Schwami Sez, Dept.

 ..............

You can log on to BJOL here.  You can subscribe, super cheap, here, and ax your own inane questions.  (If anybody's actually doing that, I'd be interested to hear about it.)

My idea of a win-win scenario is to poach a few of his insights, but then to deploy them to his advantage as well as ours.  Hey, it's what I'd want done if the roles were reversed.  :- )

.........

Hey Bill - You've said that "we do not have near-perfect measurements of baseball players. To assume that we do is foolish." Couldn't agree more.
 
How about the issue of "Why An Active Player Had an UP or DWN Season." Beyond the ILLUSION of an up year - e.g. park effects, lucky balls in play that we can measure - any thoughts on what might ACTUALLY cause a hitter to perform above or below his norms in a given season?
 
Do you consider that attitude / state-of-mind (divorce, death in family, getting sober, big teammate hates him, new coach, contract, etc) is one of the many variables driving a player's UP or DWN year?

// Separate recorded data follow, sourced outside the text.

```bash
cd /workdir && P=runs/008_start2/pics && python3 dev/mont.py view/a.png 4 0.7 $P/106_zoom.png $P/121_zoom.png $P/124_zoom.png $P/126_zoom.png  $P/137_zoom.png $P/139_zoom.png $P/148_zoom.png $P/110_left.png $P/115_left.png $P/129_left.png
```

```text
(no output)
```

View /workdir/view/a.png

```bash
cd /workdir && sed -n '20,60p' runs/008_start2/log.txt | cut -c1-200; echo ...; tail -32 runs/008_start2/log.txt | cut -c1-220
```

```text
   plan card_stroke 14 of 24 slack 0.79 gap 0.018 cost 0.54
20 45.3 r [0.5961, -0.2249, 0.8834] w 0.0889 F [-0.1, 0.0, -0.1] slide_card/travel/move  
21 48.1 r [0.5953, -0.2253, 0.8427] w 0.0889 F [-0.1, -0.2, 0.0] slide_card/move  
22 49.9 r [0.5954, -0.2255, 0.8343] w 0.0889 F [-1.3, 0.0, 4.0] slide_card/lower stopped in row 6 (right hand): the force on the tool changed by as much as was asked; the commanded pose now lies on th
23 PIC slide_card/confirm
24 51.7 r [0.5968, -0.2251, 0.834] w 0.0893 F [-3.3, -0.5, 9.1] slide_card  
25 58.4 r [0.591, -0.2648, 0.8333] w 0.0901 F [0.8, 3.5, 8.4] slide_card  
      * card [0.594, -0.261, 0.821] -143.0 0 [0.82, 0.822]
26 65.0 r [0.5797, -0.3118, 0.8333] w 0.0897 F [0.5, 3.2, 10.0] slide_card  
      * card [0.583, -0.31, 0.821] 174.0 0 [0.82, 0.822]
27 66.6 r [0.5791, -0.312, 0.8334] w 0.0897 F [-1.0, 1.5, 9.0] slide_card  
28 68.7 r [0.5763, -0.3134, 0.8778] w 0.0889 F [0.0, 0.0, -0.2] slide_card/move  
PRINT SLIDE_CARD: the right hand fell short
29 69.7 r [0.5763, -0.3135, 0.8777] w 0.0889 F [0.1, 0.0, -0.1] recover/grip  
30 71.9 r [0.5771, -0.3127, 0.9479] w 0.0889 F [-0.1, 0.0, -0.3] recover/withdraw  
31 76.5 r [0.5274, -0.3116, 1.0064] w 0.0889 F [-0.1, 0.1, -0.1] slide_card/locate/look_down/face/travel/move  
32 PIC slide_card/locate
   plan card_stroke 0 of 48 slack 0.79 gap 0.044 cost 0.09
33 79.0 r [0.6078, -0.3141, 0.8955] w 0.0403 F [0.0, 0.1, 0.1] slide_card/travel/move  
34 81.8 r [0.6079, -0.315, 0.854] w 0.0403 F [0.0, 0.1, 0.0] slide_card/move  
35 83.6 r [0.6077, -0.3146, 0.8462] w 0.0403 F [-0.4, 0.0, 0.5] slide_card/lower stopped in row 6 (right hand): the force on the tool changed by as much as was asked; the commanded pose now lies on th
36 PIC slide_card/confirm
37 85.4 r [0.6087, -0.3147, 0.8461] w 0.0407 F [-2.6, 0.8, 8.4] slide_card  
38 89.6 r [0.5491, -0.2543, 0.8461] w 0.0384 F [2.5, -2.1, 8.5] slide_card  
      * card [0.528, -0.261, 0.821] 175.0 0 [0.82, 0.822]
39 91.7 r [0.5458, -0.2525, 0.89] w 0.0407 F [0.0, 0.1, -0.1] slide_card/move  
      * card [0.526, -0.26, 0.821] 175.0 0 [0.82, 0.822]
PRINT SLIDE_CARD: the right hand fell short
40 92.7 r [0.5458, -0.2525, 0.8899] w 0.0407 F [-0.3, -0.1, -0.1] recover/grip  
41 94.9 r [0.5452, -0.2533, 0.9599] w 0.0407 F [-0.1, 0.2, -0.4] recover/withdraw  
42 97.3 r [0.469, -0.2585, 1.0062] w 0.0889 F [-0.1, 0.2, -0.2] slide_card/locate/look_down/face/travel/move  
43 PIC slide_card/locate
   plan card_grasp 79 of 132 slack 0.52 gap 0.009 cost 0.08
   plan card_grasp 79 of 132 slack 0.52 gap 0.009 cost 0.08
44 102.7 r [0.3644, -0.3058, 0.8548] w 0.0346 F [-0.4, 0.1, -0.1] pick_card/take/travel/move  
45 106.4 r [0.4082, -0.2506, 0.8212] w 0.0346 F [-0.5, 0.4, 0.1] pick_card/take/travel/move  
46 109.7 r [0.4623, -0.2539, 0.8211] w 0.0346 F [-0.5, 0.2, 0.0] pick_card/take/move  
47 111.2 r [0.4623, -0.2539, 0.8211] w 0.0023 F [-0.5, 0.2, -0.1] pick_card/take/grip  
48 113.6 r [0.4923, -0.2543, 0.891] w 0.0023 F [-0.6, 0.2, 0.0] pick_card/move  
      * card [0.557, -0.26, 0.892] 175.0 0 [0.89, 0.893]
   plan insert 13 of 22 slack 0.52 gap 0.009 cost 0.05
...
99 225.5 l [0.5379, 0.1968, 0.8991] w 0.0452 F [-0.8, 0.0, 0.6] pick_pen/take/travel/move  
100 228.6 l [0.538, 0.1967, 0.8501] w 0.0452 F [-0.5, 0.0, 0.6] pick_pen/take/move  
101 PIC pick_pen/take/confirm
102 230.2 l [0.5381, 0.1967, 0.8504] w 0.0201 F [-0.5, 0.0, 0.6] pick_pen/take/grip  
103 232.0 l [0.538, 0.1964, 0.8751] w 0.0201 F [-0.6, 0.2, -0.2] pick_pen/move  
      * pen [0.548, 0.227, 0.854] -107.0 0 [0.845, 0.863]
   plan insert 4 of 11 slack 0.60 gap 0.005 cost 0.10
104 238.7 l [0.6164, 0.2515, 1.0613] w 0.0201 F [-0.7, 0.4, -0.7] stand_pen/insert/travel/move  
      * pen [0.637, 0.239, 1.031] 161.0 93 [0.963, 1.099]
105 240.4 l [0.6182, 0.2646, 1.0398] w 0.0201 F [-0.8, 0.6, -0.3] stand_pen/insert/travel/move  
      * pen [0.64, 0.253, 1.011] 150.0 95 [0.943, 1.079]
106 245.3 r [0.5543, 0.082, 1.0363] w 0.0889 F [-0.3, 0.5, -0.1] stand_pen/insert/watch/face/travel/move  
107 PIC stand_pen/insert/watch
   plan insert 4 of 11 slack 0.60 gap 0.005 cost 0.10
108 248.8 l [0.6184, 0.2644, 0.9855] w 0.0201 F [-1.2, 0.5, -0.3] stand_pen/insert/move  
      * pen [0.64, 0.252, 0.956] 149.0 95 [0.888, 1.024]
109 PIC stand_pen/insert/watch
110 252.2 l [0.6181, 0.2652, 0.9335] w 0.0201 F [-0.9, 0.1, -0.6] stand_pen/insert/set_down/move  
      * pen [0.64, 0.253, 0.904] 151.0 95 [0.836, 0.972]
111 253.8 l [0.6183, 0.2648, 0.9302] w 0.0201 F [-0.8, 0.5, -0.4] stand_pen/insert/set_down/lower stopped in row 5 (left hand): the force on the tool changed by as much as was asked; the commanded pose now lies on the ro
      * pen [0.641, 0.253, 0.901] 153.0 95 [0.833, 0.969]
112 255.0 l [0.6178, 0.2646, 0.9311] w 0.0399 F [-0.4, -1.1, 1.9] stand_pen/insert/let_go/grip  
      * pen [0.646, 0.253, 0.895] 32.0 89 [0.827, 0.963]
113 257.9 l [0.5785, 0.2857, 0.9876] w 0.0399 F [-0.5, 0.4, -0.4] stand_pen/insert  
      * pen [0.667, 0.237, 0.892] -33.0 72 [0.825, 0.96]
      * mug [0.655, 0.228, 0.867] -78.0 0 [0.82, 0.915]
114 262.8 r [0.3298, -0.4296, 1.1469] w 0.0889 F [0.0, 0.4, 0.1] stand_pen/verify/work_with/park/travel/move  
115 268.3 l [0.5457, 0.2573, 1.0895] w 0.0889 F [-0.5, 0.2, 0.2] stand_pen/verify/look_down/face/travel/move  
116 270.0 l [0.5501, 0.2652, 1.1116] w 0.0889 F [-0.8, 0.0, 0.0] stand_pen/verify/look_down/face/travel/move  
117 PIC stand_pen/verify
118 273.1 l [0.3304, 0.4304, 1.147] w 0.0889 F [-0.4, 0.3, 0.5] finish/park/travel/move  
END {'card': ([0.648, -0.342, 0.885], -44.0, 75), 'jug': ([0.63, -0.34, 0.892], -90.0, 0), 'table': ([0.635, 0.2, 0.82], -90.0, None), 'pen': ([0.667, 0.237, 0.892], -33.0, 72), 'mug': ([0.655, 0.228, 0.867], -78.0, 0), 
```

If so, can you *conceive* of any way to measure or *predict* state-of-mind, or is this simply a good place for the sabermetrician's humility to enter in?
Asked by: jemanji
Answered: 4/11/2012
There is no bad place for humility except in the bedroom.  
 
What seems obvious is that there are tens of thousands of things that can cause up/down fluctuations in performance; therefore, these fluctuations are not ulitmately predictable at an 80-90% level EVER.   
 
On the other hand, we can predict fluctuations in performance up and down with SOME accuracy--more than 51%--NOW, and obviously more knowledge of more factors could be used to improve the projections.    Knowledge of how hard the player has been working, how stable his life is, that sort of thing. .. .it's potentially useful, but limited also by respect for the player's privacy.  

......... 

Add to say:  this is a prime reason that I hate to see sabermetricians label contracts "correct" or "incorrect" as often as they do. One example... 

(1) Following the 2010 season, the 35-year-old David Ortiz looked to be fading, but the Red Sox exercised a $12M option for him to DH.

(2) When the Red Sox paid Ortiz in the 2010/11 offseason, the very best baseball site in the world (other than James' and ours, of course!) --- > effortlessly assigned Ortiz the comps of Hideki Matsui and Vlad Guerrero, and labeled the contract woefully incorrect.  

(3) Dr. D's reaction?  Hey, is there no room here for the Red Sox' prerogative in expecting an UP season from David Ortiz?

(4) I watched this all year, and Ortiz in 2011 promptly slammed down a .398 OBP and .554 SLG, for a 154 OPS+, earning not $12M but $19M in DH performance.

..........

The best website in the world, seriously, a great site with a guy who could argue himself the world's #1 sabermetrician ... never re-addressed this issue, simply because it didn't come back up.  

I'm sure if the editor read SSI (which we're guessing he does, since there are local ties) he'd say, "Hey, a thought-provoking point."  But there are other local authors who would sniff, "We used the best info we had at the time.  The 2011 Red Sox were stupid, but even blind pigs find acorns once in a while."

...........

We should be slow to call a GM's decision "incorrect."  It's perfectly reasonable, and sufficient, to say that it wasn't the one we'd have made, but we'll see how it goes.  We hope that this respect for alternative thought process is always understood to be implicit at SSI, even if the shtick is often written with stylistic gusto.

SSI will continue to argue that human beings are too complex to be completely captured by mathematical formulas.  Predictions are seldom "correct" or "incorrect."  At best, predictions can be insightful and more-likely-than-not.  

As Craig Wright said, if your predictions are 60-40, you lead the field.